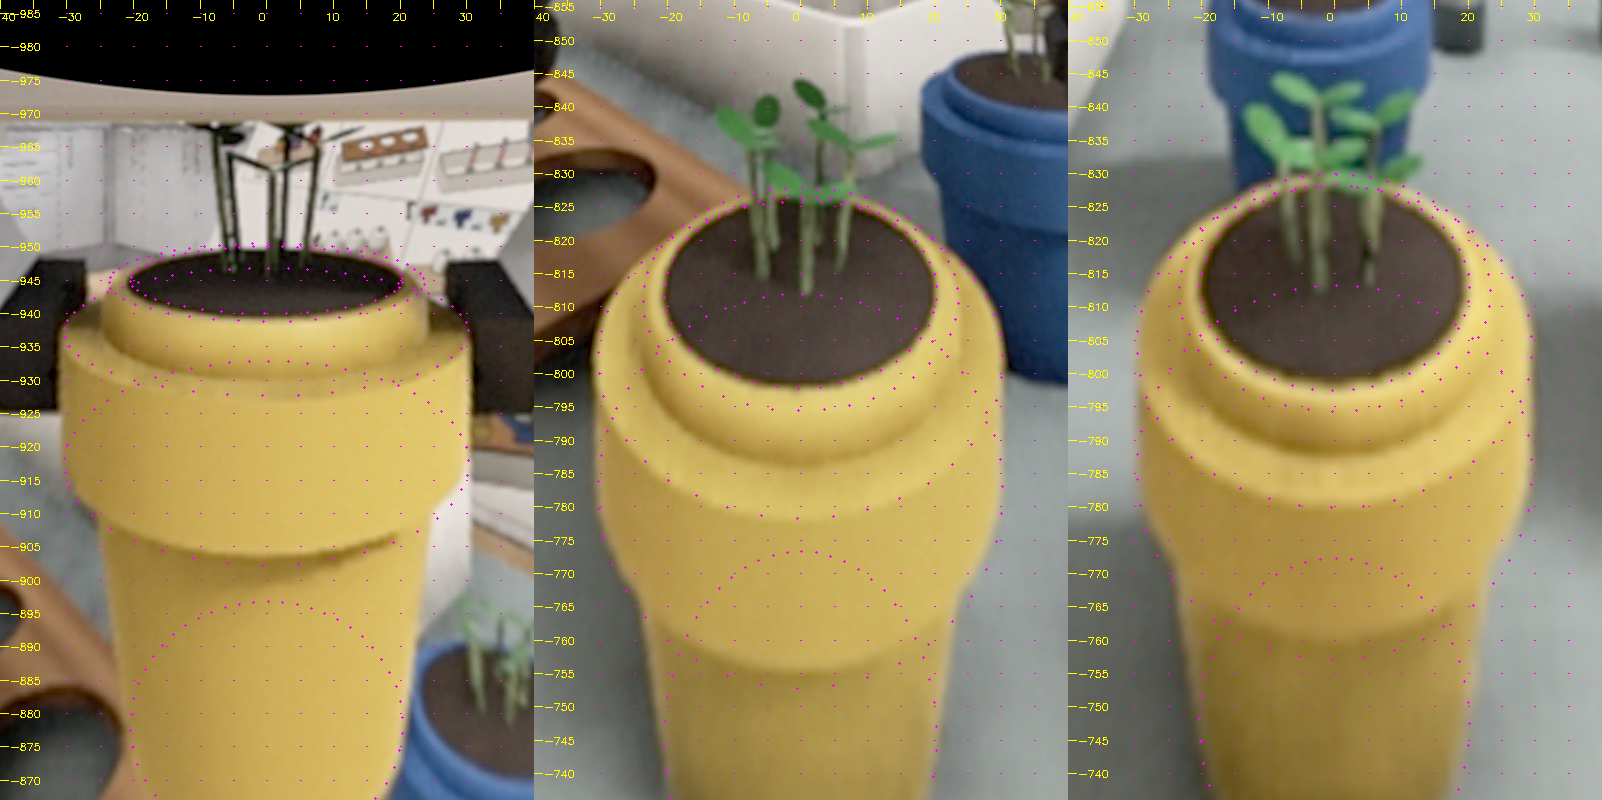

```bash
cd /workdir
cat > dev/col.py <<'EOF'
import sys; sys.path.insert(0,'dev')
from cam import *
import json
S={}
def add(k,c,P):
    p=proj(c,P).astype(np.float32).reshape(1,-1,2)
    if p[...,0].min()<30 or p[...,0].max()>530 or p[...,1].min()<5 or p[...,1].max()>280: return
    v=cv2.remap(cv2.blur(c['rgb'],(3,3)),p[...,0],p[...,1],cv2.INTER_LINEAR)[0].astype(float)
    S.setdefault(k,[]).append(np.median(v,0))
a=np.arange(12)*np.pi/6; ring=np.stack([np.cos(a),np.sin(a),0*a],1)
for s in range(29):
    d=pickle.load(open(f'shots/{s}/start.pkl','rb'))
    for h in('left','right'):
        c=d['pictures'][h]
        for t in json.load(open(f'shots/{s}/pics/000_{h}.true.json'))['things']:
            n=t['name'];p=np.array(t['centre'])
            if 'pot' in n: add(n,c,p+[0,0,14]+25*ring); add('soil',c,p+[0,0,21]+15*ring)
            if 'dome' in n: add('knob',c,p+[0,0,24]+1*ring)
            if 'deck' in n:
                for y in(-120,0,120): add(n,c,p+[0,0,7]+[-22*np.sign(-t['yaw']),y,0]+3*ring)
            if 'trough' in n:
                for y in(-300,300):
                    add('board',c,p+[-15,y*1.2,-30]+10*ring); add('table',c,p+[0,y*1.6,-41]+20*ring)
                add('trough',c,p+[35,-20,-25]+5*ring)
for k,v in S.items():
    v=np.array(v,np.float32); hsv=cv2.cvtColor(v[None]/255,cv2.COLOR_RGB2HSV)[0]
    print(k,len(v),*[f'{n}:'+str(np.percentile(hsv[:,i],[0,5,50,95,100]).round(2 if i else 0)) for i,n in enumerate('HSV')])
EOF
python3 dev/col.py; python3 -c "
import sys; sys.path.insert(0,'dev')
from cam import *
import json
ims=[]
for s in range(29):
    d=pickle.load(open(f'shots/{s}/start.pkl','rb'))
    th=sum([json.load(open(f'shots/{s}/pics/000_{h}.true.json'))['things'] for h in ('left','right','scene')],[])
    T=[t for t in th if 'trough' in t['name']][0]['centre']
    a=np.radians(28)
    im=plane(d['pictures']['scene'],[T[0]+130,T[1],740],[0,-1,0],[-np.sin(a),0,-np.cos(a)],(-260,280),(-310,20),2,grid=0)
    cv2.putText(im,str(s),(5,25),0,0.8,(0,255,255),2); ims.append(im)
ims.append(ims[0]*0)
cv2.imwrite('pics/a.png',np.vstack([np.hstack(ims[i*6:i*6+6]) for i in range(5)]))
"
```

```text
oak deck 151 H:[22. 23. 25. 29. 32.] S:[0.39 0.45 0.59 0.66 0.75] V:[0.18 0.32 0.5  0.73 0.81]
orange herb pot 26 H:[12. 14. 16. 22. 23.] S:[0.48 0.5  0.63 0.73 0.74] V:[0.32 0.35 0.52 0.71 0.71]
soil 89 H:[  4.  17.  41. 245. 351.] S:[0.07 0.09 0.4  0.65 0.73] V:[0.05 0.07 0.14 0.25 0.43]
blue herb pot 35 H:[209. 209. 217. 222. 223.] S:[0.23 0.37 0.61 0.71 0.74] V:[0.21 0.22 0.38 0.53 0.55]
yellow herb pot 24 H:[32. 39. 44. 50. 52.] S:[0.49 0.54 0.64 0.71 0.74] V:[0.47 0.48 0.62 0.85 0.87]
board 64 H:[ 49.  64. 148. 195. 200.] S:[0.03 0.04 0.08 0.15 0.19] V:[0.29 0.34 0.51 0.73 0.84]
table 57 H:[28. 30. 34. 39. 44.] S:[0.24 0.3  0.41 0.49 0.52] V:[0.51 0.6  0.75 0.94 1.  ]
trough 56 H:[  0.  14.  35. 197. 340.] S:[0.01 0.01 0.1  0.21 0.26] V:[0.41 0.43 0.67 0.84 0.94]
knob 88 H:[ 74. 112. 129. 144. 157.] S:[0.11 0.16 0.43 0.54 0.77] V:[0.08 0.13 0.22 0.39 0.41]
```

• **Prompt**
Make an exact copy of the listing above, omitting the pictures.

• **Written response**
```bash
cd /workdir
cat > dev/col.py <<'EOF'
import sys; sys.path.insert(0,'dev')
from cam import *
import json
S={}
def add(k,c,P):
    p=proj(c,P).astype(np.float32).reshape(1,-1,2)
    if p[...,0].min()<30 or p[...,0].max()>530 or p[...,1].min()<5 or p[...,1].max()>280: return
    v=cv2.remap(cv2.blur(c['rgb'],(3,3)),p[...,0],p[...,1],cv2.INTER_LINEAR)[0].astype(float)
    S.setdefault(k,[]).append(np.median(v,0))
a=np.arange(12)*np.pi/6; ring=np.stack([np.cos(a),np.sin(a),0*a],1)
for s in range(29):
    d=pickle.load(open(f'shots/{s}/start.pkl','rb'))
    for h in('left','right'):
        c=d['pictures'][h]
        for t in json.load(open(f'shots/{s}/pics/000_{h}.true.json'))['things']:
            n=t['name'];p=np.array(t['centre'])
            if 'pot' in n: add(n,c,p+[0,0,14]+25*ring); add('soil',c,p+[0,0,21]+15*ring)
            if 'dome' in n: add('knob',c,p+[0,0,24]+1*ring)
            if 'deck' in n:
                for y in(-120,0,120): add(n,c,p+[0,0,7]+[-22*np.sign(-t['yaw']),y,0]+3*ring)
            if 'trough' in n:
                for y in(-300,300):
                    add('board',c,p+[-15,y*1.2,-30]+10*ring); add('table',c,p+[0,y*1.6,-41]+20*ring)
                add('trough',c,p+[35,-20,-25]+5*ring)
for k,v in S.items():
    v=np.array(v,np.float32); hsv=cv2.cvtColor(v[None]/255,cv2.COLOR_RGB2HSV)[0]
    print(k,len(v),*[f'{n}:'+str(np.percentile(hsv[:,i],[0,5,50,95,100]).round(2 if i else 0)) for i,n in enumerate('HSV')])
EOF
python3 dev/col.py; python3 -c "
import sys; sys.path.insert(0,'dev')
from cam import *
import json
ims=[]
for s in range(29):
    d=pickle.load(open(f'shots/{s}/start.pkl','rb'))
    th=sum([json.load(open(f'shots/{s}/pics/000_{h}.true.json'))['things'] for h in ('left','right','scene')],[])
    T=[t for t in th if 'trough' in t['name']][0]['centre']
    a=np.radians(28)
    im=plane(d['pictures']['scene'],[T[0]+130,T[1],740],[0,-1,0],[-np.sin(a),0,-np.cos(a)],(-260,280),(-310,20),2,grid=0)
    cv2.putText(im,str(s),(5,25),0,0.8,(0,255,255),2); ims.append(im)
ims.append(ims[0]*0)
cv2.imwrite('pics/a.png',np.vstack([np.hstack(ims[i*6:i*6+6]) for i in range(5)]))
"
```

```text
oak deck 151 H:[22. 23. 25. 29. 32.] S:[0.39 0.45 0.59 0.66 0.75] V:[0.18 0.32 0.5  0.73 0.81]
orange herb pot 26 H:[12. 14. 16. 22. 23.] S:[0.48 0.5  0.63 0.73 0.74] V:[0.32 0.35 0.52 0.71 0.71]
soil 89 H:[  4.  17.  41. 245. 351.] S:[0.07 0.09 0.4  0.65 0.73] V:[0.05 0.07 0.14 0.25 0.43]
blue herb pot 35 H:[209. 209. 217. 222. 223.] S:[0.23 0.37 0.61 0.71 0.74] V:[0.21 0.22 0.38 0.53 0.55]
yellow herb pot 24 H:[32. 39. 44. 50. 52.] S:[0.49 0.54 0.64 0.71 0.74] V:[0.47 0.48 0.62 0.85 0.87]
board 64 H:[ 49.  64. 148. 195. 200.] S:[0.03 0.04 0.08 0.15 0.19] V:[0.29 0.34 0.51 0.73 0.84]
table 57 H:[28. 30. 34. 39. 44.] S:[0.24 0.3  0.41 0.49 0.52] V:[0.51 0.6  0.75 0.94 1.  ]
trough 56 H:[  0.  14.  35. 197. 340.] S:[0.01 0.01 0.1  0.21 0.26] V:[0.41 0.43 0.67 0.84 0.94]
knob 88 H:[ 74. 112. 129. 144. 157.] S:[0.11 0.16 0.43 0.54 0.77] V:[0.08 0.13 0.22 0.39 0.41]
```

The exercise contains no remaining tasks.